America may be broke and that could spell bad news for the defense industry, but don't look for big firms to try to branch out into the commercial world, writes defense commentator Loren Thompson.

Even though some companies have proven successful in broadening their portfolios -- or remaining conglomerates and playing in both the defense and civilian worlds -- even Austerity America might not convince many of your brand-name defense firms to try it, Thompson writes. In the past, he has praised big companies such as GE and United Technologies, and he often cites General Dynamics' success since it has owned the luxury jet-maker Gulfstream.

But "Defense-industry aversion to commercial work is grounded in other concerns, some of which are more faith-based than analytical," he writes.

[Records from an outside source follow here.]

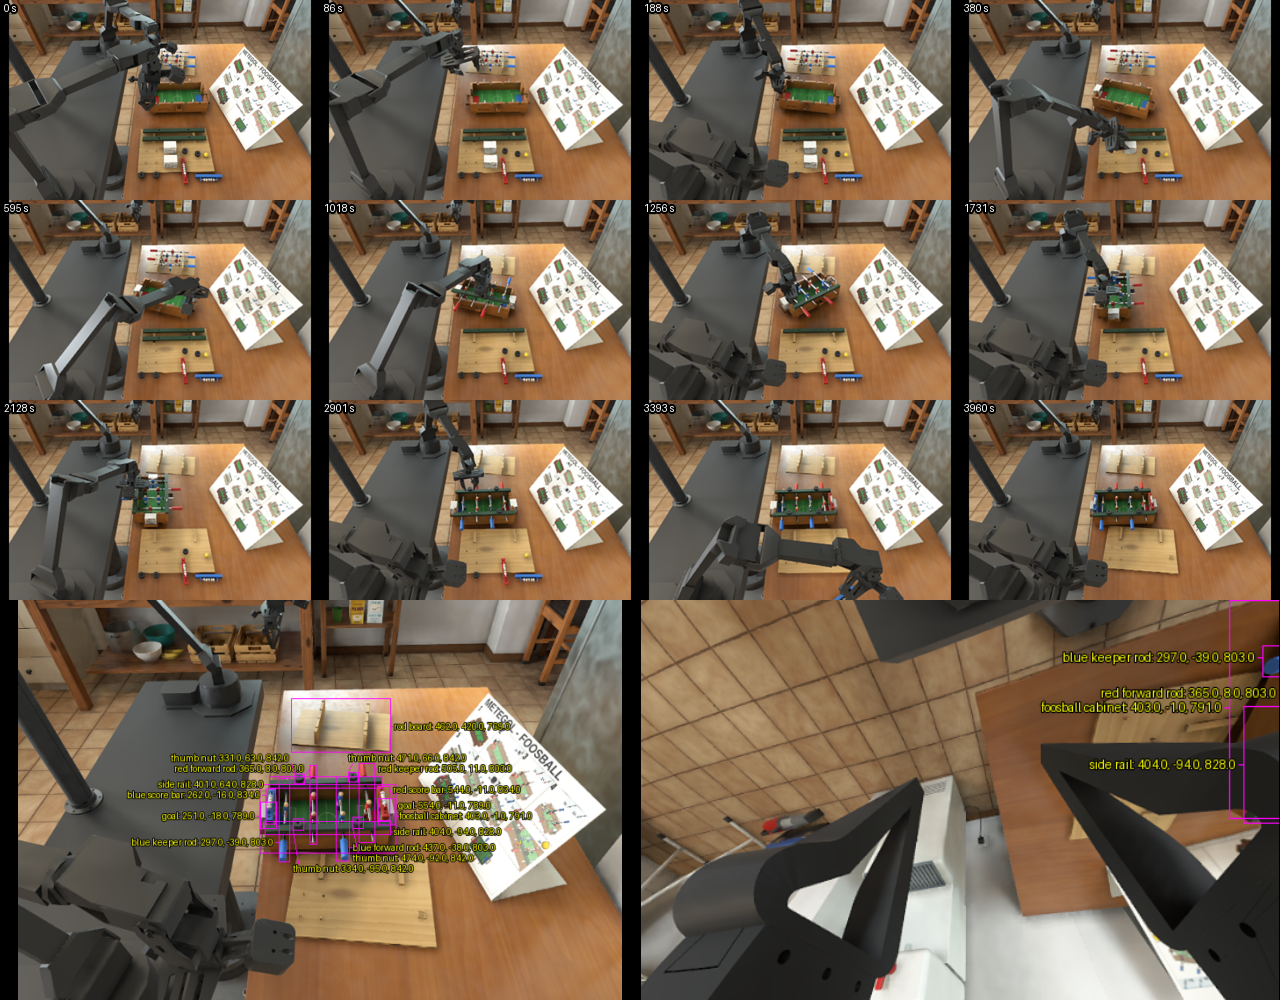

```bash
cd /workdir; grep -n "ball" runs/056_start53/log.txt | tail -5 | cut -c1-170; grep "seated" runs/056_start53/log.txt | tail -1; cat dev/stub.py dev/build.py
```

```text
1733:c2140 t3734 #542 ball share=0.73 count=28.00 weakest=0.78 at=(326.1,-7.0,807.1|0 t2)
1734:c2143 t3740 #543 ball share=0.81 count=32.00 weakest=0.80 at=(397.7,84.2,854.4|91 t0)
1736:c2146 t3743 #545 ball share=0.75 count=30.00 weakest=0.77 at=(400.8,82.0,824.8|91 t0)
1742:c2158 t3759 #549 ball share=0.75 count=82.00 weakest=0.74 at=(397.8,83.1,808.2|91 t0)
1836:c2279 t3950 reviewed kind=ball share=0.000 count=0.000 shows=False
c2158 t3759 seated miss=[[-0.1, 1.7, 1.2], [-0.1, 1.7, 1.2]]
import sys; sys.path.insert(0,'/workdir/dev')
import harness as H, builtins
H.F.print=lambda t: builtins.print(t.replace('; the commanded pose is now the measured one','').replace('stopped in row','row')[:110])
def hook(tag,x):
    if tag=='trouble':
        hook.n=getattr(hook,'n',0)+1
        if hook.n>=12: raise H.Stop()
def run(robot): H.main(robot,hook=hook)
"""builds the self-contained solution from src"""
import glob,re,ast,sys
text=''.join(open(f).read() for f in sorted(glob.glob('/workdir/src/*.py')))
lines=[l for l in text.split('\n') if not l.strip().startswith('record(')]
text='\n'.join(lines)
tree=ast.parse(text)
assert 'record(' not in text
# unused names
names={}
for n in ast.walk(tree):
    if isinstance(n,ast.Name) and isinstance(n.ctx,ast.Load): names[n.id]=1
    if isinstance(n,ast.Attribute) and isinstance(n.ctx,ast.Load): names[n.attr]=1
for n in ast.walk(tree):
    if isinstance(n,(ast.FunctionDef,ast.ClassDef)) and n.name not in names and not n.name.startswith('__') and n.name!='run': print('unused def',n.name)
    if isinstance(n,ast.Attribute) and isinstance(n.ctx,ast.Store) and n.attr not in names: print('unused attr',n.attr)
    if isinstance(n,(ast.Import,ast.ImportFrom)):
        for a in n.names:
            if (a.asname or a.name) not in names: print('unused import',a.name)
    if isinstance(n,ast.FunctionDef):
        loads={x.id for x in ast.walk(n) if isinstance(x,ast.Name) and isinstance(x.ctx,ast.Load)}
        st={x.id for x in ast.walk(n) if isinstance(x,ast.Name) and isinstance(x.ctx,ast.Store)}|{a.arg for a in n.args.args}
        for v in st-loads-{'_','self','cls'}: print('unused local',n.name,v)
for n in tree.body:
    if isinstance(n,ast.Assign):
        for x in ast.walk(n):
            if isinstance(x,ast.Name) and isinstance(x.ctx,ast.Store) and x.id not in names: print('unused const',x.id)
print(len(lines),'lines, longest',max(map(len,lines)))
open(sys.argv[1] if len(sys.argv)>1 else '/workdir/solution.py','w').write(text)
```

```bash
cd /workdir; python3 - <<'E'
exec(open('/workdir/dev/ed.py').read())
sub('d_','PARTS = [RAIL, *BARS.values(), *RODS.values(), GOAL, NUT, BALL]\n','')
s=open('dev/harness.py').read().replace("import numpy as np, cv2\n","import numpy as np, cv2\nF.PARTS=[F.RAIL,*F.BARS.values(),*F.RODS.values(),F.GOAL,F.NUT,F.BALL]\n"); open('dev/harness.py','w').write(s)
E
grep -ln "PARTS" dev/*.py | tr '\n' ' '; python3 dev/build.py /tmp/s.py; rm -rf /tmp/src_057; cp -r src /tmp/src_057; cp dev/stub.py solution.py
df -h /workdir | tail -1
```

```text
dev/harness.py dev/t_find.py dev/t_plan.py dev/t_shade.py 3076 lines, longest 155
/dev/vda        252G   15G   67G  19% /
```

The first two are that "defense demand could come roaring back" and "there’s still room to expand margins." Then Thompson goes onto argue that there can be room to flex even within flat budgets -- and of course, there's all the potential for foreign military sales we keep hearing about:

Even the biggest defense contractors only claim five or six percent of the $400 billion in contracts the Pentagon awards each year, so it is reasonable for company executives to suspect they might grow military sales despite slackening demand.  For instance, Lockheed Martin dominates the federal market for military satellites, tactical aircraft, naval electronics and information systems, but is looking to grow in combat vehicles, small warships and cyber security.  ITT Exelis has grown its military electronics expertise into technical services.  Raytheon will soon generate a third of its military sales from overseas customers.  Boeing has recently booked multi-billion-dollar military sales in India and Saudi Arabia.  So although Pentagon demand for military hardware may fall in the years ahead, companies have reason to believe they don’t need to go outside defense to find new revenue sources.
Thompson then argues that companies accustomed to dealing with the feds may not be able to easily adapt to the normal procedures of the business world. He winds up  by making the case that even though diversification could make sense for a defense contractor's survival, there are too many headwinds from the world of investors:
It’s been a long time since Wall Street favored conglomerates, and that’s what any defense company that got into commercial work in a big way would be.  The trend recently has been in the opposite direction, as activist investors pressure conglomerates with defense holdings such as ITT and L3 to break up.  Also, the trend in institutional investing and mutual funds has been to assign money managers to particular market segments, which means an aerospace/defense company that also makes commercial trucks doesn’t fit in anyone’s portfolio.  Money managers will buy the idea of military contractors diversifying into “adjacencies” up to a point, but they prefer simple stories and value the “counter-cyclical” features of defense stocks (meaning the stocks don’t follow the rhythms of the commercial business cycle).  They like the fact GD owns a high-end bizjet manufacturer now that military demand is softening, but it would be a different story if GD bought Urban Outfitters.
Quite -- although there's probably a simpler reason besides investor pressure: With a earnings of just under $2 billion per year, all of Urban Outfitters would be worth less to GD than a single Virginia-class submarine. Until the prospects of the defense game got so bleak this type of equation was less lopsided, that could be the ultimate reason why defense firms are staying in their lane -- there's still a ton of money in it.